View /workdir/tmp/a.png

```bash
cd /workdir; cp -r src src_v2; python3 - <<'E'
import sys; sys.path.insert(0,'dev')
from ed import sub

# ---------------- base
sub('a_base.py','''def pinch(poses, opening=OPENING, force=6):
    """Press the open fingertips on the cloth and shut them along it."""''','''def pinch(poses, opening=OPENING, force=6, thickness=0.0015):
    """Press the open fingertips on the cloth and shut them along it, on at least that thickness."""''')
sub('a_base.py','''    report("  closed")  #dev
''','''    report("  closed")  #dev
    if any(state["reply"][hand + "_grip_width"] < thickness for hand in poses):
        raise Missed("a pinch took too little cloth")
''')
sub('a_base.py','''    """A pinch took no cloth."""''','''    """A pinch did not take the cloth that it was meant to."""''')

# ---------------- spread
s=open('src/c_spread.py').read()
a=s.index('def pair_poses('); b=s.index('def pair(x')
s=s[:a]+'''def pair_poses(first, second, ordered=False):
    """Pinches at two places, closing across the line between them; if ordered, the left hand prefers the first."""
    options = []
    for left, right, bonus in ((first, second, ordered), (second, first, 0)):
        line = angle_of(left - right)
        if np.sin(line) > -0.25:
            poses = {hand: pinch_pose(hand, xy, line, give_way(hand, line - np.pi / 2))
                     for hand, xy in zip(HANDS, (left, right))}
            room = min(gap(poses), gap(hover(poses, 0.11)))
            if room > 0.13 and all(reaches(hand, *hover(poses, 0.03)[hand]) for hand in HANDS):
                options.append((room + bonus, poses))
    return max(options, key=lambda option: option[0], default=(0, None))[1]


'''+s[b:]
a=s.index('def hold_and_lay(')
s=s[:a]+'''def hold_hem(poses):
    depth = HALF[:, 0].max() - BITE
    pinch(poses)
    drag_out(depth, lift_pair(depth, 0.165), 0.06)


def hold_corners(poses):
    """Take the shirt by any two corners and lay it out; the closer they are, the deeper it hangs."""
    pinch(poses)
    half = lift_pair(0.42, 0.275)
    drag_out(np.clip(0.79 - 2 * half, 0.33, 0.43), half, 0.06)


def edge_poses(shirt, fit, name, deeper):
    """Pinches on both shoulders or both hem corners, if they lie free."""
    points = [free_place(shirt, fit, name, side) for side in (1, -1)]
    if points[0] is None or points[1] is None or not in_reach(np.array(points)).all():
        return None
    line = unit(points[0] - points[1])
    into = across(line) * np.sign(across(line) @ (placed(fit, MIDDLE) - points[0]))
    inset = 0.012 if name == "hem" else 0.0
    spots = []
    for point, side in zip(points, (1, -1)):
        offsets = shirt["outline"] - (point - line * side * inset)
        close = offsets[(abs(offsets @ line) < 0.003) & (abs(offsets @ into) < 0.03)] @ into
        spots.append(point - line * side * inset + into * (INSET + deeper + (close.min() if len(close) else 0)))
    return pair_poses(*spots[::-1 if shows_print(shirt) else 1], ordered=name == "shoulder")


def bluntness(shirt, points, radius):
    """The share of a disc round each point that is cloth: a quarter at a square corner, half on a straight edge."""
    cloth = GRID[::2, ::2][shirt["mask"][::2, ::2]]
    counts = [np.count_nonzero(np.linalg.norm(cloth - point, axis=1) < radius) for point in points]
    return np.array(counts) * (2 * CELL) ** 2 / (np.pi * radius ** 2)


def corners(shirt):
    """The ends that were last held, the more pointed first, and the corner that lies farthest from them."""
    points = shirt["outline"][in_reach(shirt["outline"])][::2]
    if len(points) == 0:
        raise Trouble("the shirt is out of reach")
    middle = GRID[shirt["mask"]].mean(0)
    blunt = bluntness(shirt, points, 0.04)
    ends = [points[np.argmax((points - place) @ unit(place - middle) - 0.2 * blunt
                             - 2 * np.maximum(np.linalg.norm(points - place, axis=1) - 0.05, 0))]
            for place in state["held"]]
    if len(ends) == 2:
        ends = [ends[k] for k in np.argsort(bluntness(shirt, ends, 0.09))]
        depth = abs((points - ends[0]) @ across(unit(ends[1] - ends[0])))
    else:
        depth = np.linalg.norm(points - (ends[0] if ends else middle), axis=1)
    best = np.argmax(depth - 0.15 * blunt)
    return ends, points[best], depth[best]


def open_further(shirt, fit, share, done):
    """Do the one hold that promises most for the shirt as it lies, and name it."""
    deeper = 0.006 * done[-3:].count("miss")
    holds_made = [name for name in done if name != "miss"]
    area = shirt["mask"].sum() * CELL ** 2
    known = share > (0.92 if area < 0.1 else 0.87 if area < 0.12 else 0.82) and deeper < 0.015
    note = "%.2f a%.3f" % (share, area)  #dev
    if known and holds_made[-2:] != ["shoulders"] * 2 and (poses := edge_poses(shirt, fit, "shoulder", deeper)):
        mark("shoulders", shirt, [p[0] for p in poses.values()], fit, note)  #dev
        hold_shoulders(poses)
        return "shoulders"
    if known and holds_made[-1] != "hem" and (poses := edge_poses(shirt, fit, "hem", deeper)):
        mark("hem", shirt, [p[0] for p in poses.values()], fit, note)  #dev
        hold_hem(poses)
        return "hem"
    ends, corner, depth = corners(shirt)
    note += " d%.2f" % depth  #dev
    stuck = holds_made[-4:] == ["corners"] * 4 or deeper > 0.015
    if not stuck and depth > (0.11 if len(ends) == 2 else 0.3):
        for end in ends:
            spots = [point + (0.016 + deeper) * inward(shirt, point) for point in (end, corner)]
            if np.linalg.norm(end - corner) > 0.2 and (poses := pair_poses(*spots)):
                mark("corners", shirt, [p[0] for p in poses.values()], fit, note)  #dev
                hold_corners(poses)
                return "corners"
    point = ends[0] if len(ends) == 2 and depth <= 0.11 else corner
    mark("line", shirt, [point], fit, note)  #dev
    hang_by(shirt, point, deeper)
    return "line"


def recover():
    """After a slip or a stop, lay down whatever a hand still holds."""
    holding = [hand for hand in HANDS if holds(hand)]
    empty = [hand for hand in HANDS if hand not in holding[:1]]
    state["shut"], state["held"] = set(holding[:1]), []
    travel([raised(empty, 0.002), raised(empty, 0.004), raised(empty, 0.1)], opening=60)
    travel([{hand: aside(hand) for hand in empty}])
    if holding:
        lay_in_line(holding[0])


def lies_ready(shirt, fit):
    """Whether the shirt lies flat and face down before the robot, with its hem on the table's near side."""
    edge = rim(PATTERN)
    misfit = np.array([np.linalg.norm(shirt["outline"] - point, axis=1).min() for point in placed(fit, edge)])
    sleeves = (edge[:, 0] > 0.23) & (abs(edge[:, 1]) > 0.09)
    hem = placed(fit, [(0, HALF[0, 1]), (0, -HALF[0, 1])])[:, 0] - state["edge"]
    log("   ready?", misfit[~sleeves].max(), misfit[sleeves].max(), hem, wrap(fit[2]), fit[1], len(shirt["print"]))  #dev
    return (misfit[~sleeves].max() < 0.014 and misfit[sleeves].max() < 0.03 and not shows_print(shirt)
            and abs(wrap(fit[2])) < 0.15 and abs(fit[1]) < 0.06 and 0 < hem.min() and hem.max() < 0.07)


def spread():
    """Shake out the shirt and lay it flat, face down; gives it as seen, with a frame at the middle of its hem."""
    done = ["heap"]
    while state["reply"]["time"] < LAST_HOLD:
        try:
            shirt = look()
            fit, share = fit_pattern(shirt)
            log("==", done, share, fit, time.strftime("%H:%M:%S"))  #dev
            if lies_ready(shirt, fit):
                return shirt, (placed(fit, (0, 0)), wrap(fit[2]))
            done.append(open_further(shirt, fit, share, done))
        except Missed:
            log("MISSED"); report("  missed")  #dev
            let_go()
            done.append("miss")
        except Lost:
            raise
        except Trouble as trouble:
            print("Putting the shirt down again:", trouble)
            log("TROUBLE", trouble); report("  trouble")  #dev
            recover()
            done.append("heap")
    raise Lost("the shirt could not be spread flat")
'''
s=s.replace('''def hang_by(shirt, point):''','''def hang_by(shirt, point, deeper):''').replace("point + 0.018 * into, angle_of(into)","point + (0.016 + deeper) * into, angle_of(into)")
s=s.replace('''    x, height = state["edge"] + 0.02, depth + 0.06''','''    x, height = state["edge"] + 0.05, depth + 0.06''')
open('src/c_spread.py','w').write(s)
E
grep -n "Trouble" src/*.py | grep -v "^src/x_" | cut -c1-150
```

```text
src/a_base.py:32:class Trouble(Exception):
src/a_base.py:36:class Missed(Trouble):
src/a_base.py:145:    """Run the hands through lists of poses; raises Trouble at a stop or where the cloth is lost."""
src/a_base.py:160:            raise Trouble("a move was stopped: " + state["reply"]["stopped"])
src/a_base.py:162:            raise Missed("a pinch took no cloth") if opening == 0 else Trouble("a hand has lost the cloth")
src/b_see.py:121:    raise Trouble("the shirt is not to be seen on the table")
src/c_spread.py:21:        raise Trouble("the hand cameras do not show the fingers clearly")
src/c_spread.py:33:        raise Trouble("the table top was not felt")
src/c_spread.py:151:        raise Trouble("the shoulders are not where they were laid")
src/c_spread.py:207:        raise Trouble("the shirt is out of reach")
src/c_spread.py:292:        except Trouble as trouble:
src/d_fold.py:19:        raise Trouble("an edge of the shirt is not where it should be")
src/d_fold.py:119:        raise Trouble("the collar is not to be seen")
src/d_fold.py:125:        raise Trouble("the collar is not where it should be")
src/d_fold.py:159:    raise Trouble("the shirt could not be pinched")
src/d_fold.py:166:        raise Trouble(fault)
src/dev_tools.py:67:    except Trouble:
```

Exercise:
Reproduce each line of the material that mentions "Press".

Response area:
    """Press the open fingertips on the cloth and shut them along it."""''','''def pinch(poses, opening=OPENING, force=6, thickness=0.0015):
    """Press the open fingertips on the cloth and shut them along it, on at least that thickness."""''')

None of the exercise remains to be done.